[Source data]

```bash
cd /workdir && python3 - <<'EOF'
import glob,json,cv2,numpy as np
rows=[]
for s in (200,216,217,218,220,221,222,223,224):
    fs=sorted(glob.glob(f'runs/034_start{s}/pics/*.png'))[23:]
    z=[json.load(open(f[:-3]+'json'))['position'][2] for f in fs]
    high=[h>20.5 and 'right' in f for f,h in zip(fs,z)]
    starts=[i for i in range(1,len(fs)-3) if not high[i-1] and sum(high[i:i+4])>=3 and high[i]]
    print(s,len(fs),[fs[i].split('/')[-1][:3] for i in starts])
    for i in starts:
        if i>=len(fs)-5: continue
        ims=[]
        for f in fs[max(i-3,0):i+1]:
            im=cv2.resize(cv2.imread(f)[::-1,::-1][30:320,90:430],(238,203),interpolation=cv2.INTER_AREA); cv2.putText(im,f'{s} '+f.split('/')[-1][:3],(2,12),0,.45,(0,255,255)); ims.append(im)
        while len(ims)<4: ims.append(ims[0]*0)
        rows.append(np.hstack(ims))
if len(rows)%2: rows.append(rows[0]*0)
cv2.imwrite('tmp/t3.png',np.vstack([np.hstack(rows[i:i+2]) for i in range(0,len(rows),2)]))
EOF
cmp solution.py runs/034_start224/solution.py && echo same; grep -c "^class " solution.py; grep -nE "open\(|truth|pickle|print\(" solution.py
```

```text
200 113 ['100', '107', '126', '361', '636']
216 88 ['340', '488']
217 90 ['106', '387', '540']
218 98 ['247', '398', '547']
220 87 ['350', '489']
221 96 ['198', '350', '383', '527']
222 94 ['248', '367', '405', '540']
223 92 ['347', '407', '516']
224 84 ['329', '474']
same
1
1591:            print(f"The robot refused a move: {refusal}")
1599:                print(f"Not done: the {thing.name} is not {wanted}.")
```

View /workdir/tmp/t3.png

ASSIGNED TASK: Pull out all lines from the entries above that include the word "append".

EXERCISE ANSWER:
            im=cv2.resize(cv2.imread(f)[::-1,::-1][30:320,90:430],(238,203),interpolation=cv2.INTER_AREA); cv2.putText(im,f'{s} '+f.split('/')[-1][:3],(2,12),0,.45,(0,255,255)); ims.append(im)
        while len(ims)<4: ims.append(ims[0]*0)
        rows.append(np.hstack(ims))
if len(rows)%2: rows.append(rows[0]*0)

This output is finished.